Sur la délicate question de l’attitude du policier après le tir, moment où personne ne semble savoir qu’un des policiers a touché mortellement la fillette dans la camionnette, Laurent Kennes livre sa version : "À 7 heures du matin, il apprend et il n’en revient pas. Depuis, il porte le poids d’une culpabilité humaine, il se sent coupable.
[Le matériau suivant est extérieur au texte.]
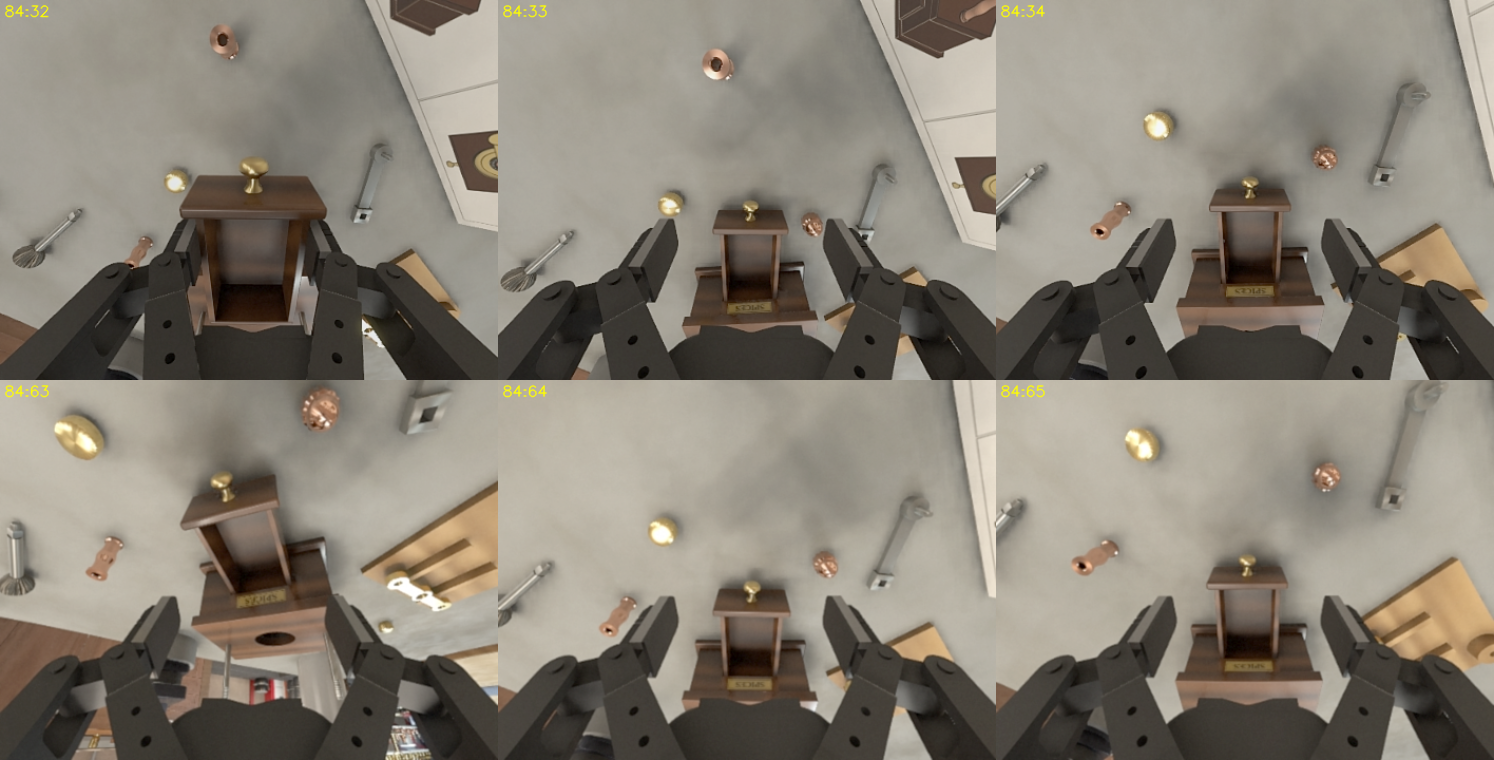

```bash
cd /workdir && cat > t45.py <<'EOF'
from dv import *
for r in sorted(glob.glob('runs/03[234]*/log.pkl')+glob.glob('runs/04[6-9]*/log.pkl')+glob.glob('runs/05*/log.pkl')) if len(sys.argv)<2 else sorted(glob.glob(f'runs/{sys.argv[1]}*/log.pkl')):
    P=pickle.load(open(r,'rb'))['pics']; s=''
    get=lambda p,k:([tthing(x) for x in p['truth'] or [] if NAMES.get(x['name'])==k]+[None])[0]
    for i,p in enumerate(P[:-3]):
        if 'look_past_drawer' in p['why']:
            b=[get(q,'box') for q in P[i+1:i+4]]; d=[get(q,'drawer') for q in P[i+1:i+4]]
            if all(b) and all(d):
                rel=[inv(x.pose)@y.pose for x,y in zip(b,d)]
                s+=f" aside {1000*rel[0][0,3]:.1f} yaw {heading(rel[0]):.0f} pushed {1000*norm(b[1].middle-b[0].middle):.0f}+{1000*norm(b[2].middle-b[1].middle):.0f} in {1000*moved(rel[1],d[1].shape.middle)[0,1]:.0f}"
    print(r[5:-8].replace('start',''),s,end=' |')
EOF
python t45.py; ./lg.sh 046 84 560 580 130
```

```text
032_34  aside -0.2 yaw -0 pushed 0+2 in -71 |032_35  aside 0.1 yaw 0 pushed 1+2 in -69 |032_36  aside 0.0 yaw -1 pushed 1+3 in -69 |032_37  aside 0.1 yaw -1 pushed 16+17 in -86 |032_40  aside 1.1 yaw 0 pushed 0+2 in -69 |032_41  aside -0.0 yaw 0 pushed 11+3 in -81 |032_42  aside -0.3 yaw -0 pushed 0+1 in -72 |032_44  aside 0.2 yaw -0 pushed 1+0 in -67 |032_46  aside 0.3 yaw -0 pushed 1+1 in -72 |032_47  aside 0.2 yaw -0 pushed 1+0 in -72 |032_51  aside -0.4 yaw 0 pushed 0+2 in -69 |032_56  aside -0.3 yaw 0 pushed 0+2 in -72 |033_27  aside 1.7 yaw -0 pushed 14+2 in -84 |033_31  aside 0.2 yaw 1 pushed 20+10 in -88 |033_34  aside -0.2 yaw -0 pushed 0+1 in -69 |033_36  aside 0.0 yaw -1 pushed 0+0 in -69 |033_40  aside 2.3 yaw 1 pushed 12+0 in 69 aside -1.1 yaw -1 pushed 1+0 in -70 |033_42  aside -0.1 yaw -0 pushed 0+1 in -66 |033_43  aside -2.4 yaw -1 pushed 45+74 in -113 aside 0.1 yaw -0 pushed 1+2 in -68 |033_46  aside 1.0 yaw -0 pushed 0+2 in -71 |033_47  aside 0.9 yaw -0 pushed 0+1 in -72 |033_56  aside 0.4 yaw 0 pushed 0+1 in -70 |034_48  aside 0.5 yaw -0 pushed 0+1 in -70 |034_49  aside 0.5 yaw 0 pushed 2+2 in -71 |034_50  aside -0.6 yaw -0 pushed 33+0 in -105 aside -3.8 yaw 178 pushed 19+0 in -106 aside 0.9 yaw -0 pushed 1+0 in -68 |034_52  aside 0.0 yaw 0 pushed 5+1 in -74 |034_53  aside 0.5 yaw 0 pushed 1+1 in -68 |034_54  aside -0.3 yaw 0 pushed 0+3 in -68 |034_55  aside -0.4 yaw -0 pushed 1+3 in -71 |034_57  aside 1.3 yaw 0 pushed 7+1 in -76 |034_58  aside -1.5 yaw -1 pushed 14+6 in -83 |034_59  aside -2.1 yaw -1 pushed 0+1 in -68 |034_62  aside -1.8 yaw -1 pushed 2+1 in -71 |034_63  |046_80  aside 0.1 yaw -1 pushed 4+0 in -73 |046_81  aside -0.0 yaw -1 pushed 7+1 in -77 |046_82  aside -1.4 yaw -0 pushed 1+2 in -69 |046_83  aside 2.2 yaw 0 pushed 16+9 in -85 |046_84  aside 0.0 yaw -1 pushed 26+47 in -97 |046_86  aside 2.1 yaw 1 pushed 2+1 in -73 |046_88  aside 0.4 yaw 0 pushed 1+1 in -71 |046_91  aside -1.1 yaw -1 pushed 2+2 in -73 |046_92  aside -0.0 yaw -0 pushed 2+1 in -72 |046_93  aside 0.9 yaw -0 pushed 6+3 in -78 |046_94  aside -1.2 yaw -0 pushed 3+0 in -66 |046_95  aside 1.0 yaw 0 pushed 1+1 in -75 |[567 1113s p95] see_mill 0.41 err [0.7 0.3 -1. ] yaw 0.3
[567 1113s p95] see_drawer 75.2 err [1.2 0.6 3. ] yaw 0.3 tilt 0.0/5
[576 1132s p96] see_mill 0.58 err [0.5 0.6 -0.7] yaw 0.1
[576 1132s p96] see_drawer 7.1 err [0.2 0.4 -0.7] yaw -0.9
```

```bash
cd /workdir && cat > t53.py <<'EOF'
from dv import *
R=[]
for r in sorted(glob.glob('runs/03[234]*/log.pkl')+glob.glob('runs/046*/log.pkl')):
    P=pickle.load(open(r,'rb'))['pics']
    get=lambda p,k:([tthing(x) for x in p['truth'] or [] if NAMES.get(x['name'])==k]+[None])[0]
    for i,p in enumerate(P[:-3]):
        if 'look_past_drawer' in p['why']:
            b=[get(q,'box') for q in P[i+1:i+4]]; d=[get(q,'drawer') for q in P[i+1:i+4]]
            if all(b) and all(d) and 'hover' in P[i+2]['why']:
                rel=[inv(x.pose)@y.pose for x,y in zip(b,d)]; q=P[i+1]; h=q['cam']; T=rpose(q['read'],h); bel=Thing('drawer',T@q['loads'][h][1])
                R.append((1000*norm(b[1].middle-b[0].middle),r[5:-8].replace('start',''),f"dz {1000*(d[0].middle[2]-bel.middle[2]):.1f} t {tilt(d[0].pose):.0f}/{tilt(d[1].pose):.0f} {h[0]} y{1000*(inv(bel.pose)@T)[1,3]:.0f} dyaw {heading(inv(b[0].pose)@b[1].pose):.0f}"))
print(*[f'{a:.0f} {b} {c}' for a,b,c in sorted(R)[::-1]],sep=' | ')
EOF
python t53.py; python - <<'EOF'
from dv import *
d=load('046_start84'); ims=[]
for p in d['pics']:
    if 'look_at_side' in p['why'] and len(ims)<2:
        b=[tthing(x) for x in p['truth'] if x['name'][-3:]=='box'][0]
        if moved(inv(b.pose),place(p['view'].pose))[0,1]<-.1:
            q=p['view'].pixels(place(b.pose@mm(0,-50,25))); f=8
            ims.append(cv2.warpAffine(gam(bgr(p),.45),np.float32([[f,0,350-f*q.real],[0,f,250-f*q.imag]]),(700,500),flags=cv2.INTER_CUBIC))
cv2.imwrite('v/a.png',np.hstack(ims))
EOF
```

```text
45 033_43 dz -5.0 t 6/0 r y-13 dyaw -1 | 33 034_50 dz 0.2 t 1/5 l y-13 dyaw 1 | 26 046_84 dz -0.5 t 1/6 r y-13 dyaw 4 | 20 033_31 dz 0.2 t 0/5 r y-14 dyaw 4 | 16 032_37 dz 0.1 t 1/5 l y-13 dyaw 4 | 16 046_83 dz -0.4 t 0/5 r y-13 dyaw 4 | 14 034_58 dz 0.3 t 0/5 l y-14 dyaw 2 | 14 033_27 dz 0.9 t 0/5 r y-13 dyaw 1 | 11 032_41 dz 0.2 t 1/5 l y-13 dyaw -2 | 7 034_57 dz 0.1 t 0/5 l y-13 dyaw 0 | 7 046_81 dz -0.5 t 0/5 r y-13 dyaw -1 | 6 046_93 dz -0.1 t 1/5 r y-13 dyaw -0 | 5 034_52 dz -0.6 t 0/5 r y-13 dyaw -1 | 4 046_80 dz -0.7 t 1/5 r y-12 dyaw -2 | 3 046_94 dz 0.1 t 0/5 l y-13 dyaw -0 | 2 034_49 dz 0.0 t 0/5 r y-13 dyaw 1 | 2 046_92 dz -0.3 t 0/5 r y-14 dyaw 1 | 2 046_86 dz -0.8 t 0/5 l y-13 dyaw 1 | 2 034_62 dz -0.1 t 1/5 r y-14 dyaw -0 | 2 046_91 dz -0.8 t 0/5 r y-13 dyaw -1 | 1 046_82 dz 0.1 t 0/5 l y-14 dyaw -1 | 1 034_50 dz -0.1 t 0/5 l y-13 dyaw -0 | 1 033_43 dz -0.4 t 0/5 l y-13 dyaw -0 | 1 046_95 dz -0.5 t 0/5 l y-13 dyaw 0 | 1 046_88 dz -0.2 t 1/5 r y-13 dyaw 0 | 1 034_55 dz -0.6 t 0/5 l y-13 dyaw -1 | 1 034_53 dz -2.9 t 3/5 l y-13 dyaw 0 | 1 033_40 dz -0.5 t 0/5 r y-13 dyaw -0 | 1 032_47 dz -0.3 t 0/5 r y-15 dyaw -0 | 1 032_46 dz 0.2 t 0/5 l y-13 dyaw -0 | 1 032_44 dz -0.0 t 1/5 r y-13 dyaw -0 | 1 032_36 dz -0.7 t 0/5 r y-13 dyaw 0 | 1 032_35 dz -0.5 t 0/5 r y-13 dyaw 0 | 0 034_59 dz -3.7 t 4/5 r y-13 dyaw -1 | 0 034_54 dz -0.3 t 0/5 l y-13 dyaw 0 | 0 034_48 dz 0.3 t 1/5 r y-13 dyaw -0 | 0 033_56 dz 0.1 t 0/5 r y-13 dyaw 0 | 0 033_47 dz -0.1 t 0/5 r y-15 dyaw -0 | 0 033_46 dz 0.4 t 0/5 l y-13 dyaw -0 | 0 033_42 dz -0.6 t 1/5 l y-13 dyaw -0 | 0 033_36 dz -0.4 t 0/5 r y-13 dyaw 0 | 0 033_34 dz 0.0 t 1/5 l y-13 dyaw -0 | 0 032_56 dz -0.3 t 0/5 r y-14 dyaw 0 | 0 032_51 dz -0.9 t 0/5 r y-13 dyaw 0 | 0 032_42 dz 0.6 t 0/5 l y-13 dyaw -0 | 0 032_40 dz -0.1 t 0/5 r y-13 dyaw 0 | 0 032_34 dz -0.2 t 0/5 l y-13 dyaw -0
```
Non pas juridiquement, mais émotionnellement".

La gestion de la crise migratoire pointée du doigt

Viennent ensuite les conséquences de son geste, la presse, les journalistes, l’incapacité de travail, il devient taciturne décrit l’avocat : "Sa femme ne le reconnaît pas. Il se sent moche, nul, il entend, il lit ce qu’on dit de lui, de cette affaire. Il ne porte pas seulement le poids de la mort d’un enfant, qu’il le veuille ou non, il porte les cris "justice pour Mawda"".

Et l’avocat d’ajouter cette sentence qui semble s’adresser à l’Etat belge ou au gouvernement en place à l’époque : "Il porte le poids d’une migration mal gérée en Belgique et en Europe. Un poids qui le dépasse et qui l’écrase depuis deux ans".

Plaider l’acquittement

Les parties civiles n’ont pas le monopole de l’humanité ajoute l’avocat : "nous parlons tous d’un drame humain, rendre la justice, c’est entendre que Victor ne comparait pas en tenue de policier, mais en tant qu’être humain, issu de l’immigration portugaise, mari, papa et traumatisé par la mort de Mawda", indique l’avocat avant d’en venir aux aspects plus techniques de sa plaidoirie. Il plaide l’acquittement ou à titre subsidiaire la suspension du prononcé.